A softening labor market makes it difficult for wages to keep pace with inflation, squeezing real incomes and dampening consumption. As consumer spending weakens, businesses will find it harder to pass higher input costs onto customers, potentially impacting business investment.
A swift resolution of Middle East tensions and subsequent declines in oil and natural gas prices could trigger a short-term reversal in interest rates, removing recent support for the pound.
UBS’s Q2 target of EUR/GBP at 0.89 was initially based on expectations that rising domestic political risks would pressure the pound until mid-year, with these risks likely coming into focus after the May 7 local and devolution elections.
While attention has shifted to geopolitical issues, these domestic political risks remain in the background.
The bank previously expected the pound to recover in the second half as political uncertainty subsides, with a year-end EUR/GBP target of 0.85.
UBS maintains this target but notes that if conflicts persist and energy costs stay high, key components of its long-term positive outlook will be at risk. These include a healthy external balance, reduced fiscal premium, relatively low energy costs in recent years, and potential productivity gains from improved business investment.

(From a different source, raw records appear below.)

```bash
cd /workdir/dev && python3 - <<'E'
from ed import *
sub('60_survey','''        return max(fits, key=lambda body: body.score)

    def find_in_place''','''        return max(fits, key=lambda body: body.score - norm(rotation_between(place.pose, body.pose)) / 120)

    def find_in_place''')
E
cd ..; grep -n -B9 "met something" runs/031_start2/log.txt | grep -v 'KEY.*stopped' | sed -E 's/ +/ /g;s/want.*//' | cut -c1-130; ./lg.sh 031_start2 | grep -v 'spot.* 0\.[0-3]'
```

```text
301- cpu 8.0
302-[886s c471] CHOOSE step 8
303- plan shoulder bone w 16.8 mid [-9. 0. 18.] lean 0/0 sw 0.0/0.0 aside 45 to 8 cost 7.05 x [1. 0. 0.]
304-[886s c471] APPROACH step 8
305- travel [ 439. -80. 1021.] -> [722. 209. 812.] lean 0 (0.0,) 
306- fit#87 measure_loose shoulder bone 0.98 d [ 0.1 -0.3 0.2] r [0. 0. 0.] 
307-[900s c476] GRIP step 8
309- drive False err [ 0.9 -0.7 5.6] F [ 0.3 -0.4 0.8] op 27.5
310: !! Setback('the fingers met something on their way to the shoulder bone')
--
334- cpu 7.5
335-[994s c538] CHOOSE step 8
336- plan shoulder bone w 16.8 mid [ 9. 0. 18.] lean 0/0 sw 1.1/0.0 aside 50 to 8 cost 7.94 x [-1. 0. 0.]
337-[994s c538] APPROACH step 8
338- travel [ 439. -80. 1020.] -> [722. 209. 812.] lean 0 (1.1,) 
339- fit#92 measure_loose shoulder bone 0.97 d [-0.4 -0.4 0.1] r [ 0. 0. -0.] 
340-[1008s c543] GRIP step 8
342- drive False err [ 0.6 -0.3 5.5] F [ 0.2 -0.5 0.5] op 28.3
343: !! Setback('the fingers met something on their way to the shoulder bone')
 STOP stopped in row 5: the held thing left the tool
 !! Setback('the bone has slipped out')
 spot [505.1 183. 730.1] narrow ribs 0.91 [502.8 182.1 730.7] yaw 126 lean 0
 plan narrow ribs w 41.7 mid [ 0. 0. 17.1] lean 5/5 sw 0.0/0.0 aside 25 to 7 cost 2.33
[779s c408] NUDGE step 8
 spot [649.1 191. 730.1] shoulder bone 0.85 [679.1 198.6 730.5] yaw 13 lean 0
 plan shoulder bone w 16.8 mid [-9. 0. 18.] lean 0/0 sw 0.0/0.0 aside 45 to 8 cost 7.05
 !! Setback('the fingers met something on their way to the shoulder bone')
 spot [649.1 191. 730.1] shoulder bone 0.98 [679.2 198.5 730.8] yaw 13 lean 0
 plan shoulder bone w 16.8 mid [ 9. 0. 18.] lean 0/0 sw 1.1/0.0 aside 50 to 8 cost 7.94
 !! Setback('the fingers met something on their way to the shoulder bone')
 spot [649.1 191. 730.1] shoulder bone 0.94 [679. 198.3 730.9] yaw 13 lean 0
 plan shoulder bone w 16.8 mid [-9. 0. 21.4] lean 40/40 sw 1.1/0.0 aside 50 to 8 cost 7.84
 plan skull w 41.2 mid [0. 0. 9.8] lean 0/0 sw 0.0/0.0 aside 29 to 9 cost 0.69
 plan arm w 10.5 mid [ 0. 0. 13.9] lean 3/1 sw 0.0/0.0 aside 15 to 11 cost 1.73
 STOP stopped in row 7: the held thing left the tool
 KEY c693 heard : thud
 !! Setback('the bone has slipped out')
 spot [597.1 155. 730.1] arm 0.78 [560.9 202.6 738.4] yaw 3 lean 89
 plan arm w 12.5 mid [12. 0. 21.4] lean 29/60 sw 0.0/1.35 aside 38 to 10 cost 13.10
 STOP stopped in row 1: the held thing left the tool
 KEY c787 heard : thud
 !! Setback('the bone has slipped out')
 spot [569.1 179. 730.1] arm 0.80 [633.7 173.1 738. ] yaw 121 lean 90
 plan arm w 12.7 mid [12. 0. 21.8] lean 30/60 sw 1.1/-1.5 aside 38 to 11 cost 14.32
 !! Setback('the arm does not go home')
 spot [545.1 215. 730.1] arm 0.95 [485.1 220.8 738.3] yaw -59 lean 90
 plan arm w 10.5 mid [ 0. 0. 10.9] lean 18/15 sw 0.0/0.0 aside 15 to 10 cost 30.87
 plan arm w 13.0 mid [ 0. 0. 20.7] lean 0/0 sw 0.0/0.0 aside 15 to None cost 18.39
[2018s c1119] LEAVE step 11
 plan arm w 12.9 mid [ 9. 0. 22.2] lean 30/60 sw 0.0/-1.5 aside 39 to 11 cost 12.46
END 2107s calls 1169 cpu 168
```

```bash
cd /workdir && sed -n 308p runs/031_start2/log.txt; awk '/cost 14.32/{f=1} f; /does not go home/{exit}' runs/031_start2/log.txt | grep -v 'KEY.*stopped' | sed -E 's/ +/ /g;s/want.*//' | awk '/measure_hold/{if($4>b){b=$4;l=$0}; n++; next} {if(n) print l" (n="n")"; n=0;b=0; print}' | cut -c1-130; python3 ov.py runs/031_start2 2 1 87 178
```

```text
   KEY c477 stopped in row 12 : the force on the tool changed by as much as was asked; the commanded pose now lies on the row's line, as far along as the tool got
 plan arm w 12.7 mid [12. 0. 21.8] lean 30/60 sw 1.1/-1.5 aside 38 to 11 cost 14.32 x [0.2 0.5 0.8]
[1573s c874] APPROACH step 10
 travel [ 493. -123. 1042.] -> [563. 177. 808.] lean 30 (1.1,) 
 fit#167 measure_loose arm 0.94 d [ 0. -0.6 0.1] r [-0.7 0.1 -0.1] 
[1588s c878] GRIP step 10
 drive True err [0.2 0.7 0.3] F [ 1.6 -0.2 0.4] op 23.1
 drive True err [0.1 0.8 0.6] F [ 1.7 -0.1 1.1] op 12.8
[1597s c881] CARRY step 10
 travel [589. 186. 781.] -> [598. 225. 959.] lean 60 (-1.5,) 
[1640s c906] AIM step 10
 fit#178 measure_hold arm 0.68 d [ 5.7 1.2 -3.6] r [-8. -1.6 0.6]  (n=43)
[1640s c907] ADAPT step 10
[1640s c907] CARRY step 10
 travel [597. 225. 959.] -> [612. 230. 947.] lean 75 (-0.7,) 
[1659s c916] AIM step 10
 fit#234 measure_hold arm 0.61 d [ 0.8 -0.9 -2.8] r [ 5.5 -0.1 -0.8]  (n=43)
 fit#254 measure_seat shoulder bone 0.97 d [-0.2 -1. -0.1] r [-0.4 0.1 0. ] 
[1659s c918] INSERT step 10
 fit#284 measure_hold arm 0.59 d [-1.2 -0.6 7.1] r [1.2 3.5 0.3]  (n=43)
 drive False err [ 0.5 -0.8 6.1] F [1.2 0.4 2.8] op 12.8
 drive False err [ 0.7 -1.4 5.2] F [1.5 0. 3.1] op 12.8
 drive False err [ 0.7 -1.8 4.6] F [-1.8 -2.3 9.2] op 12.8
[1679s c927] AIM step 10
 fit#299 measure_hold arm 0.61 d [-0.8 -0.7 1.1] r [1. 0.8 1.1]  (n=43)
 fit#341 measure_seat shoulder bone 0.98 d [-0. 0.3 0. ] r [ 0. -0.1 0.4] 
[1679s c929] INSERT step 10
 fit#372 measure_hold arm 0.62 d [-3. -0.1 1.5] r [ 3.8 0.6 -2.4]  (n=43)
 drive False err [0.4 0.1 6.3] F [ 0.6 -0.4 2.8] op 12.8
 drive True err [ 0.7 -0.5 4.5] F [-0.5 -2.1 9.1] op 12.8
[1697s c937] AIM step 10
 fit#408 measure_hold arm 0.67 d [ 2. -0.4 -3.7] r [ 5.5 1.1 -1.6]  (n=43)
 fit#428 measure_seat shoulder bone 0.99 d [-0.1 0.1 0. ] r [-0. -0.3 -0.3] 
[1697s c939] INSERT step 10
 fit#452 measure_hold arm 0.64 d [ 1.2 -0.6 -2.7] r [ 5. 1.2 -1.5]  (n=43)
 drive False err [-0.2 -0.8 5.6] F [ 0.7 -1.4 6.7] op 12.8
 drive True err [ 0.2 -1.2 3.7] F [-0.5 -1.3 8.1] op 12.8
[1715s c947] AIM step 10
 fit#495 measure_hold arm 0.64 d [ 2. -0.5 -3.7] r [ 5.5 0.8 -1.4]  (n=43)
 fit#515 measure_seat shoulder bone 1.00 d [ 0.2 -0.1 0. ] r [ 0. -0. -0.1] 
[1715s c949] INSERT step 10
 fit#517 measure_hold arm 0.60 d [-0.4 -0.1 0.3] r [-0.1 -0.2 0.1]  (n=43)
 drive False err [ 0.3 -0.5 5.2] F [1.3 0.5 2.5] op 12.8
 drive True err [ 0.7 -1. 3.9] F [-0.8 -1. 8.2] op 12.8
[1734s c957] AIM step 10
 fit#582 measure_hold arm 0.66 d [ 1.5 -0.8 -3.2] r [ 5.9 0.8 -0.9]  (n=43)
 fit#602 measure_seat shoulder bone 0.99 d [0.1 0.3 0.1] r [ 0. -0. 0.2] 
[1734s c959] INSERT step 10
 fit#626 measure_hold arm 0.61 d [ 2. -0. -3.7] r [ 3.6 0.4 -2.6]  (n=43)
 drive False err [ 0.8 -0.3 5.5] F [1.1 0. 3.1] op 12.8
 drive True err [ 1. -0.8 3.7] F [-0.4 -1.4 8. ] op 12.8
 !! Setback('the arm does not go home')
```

UBS economists now expect the Bank of England to hold rates steady at the March 19 monetary policy committee meeting, in line with current market pricing. This reflects uncertainty over inflationary pressures from soaring oil and gas prices.
Inflation expectations have been a key consideration for MPC members in recent meetings, so any risks that could unanchor these expectations may warrant caution regarding further easing.
UBS economists forecast a 25 basis point rate cut in April and July, bringing the terminal rate to 3.25%, but note that evolving energy market conditions could reduce the likelihood or delay the timing of rate cuts.